In this series focusing on the region’s businesses and entrepreneurs, Jonathan Thompson from Thrings visits a couple who create unique clothing from alpaca fleece
“I’ve spent my life in wellies – I knew nothing about fashion,” says Alison Thompson, sitting at her garden table and proudly watching over her alpacas.
She still wears her boots, but Ali knows much more about the clothing trade now. Watership Alpacas, run by Ali and her partner Keith from their Andover farm, takes soft but durable fleece from their 30-strong herd and transforms it into timeless toddlers’ and ladies’ coats.
It’s a small, sustainable ‘field to fashion’ enterprise which brings together Ali’s former career as an agricultural scientist with Keith’s expertise as an engineer.
It all began when the couple were based near Watership Down, which gave the business its name, before they upsized to their current home near Thruxton Circuit.
“We had land and wanted to do something with it,” remembers Ali. “We didn’t want sheep or cattle, or to breed any animals to be eaten. We went to see some alpacas and they “hummed” at us, which is a good sign, and that was it!”
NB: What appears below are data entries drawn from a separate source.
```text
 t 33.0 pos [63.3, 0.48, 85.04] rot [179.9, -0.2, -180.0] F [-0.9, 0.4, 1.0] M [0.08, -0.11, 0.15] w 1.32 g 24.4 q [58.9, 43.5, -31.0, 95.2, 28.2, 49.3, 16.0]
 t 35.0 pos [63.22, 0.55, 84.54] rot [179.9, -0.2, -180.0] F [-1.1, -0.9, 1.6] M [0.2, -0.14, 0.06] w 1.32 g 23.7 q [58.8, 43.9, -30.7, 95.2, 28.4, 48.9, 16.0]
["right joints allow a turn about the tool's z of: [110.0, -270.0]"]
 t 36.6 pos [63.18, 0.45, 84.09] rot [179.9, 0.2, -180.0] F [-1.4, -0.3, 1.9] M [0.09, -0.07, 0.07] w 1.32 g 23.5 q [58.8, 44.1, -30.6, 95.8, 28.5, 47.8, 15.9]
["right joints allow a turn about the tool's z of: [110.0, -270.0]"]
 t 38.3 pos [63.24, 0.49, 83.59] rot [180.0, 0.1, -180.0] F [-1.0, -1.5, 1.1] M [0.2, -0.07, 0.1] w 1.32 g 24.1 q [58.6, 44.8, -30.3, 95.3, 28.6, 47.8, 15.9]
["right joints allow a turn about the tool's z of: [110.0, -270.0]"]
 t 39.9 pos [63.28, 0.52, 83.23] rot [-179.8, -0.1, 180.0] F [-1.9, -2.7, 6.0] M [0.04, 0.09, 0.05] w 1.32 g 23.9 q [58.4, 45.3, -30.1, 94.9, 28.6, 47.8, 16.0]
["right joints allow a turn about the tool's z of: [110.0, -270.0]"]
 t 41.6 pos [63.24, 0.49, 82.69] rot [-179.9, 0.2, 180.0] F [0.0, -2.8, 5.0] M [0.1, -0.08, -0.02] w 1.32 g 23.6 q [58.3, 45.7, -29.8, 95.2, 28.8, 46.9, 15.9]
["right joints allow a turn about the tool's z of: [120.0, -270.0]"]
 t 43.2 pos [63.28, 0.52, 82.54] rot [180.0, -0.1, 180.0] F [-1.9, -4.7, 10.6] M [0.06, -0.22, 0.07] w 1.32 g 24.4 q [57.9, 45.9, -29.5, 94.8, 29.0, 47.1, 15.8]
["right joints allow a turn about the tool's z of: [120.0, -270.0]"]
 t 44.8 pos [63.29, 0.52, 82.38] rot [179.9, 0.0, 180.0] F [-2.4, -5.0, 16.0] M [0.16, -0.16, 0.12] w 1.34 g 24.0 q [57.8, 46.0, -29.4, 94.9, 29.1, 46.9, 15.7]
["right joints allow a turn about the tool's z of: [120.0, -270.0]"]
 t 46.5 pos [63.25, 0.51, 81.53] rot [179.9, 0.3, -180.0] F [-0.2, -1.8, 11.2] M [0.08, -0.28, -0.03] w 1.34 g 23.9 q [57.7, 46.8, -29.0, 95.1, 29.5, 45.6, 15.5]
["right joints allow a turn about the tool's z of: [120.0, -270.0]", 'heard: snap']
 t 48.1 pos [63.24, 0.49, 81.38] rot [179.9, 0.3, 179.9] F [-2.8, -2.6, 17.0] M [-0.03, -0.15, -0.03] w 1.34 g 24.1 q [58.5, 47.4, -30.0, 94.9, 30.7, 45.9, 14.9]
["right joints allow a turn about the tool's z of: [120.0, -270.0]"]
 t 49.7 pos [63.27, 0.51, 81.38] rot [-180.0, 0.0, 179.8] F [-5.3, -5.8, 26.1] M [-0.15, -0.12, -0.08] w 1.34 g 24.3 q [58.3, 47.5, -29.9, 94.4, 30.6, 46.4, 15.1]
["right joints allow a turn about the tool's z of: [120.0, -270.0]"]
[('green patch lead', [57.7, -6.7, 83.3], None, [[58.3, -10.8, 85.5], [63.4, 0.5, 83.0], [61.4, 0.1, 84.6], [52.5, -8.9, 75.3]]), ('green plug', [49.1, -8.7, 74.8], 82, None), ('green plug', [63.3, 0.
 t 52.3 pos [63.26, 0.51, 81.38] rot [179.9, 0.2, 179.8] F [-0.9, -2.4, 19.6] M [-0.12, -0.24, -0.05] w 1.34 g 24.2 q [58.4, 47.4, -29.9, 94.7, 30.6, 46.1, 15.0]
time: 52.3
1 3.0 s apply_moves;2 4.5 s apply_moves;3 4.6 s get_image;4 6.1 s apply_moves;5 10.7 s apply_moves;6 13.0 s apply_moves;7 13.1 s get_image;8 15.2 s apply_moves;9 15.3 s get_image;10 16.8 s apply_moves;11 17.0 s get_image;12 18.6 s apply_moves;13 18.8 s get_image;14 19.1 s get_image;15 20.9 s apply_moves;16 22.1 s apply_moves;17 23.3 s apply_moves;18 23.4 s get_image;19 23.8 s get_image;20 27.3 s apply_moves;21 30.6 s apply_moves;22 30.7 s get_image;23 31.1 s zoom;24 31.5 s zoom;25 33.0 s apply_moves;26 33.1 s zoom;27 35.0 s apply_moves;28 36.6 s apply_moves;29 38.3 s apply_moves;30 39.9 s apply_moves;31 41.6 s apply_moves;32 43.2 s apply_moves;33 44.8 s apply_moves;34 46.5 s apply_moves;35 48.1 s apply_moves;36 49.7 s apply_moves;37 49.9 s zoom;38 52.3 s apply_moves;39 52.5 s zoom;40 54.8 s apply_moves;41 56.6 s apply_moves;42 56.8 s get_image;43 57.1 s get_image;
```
Alpacas bred at the farm are sold, often to other farmers who want breeding females, and occasionally to people who have an alpaca walking business.
The animals are sometimes shown at events, so the couple’s downstairs loo is covered in rosettes, and their fleece is consistently graded in the top third for quality in the UK.
The herd is sheared just once a year before the fibre is carefully inspected for quality and the best goes to a weaver in Wales to make cloth. A dressmaker then creates the garments from Ali’s designs, to be sold online and at markets.
“This is a way of living that's not demanding very much and not expecting very much,” says Ali, who remembers ‘running feral’ in fields with her brother as children growing up in the countryside.
“We do everything absolutely on a shoestring because we want to recycle anything we can, and what's the point of getting something new if you can recycle?
“In the same way, the alpacas naturally create this amazing product, and to not use it would be to waste it.”
True to that philosophy, Keith is forever tinkering with his decades-old Massey Ferguson tractor and wooden muckspreader, while Ali’s expertise helps manage the land with a very light touch, supporting a rich ecosystem of plants, insects and birds.
She fights a constant battle against buttercups, which alpacas won’t eat, so she spends hours in the field removing the plants by hand so they don’t run riot – but it’s not a job she minds doing.
“I come down here to remove the buttercups, sitting on the ground and listening to the swallows and the skylarks, she says. “What’s not to like?”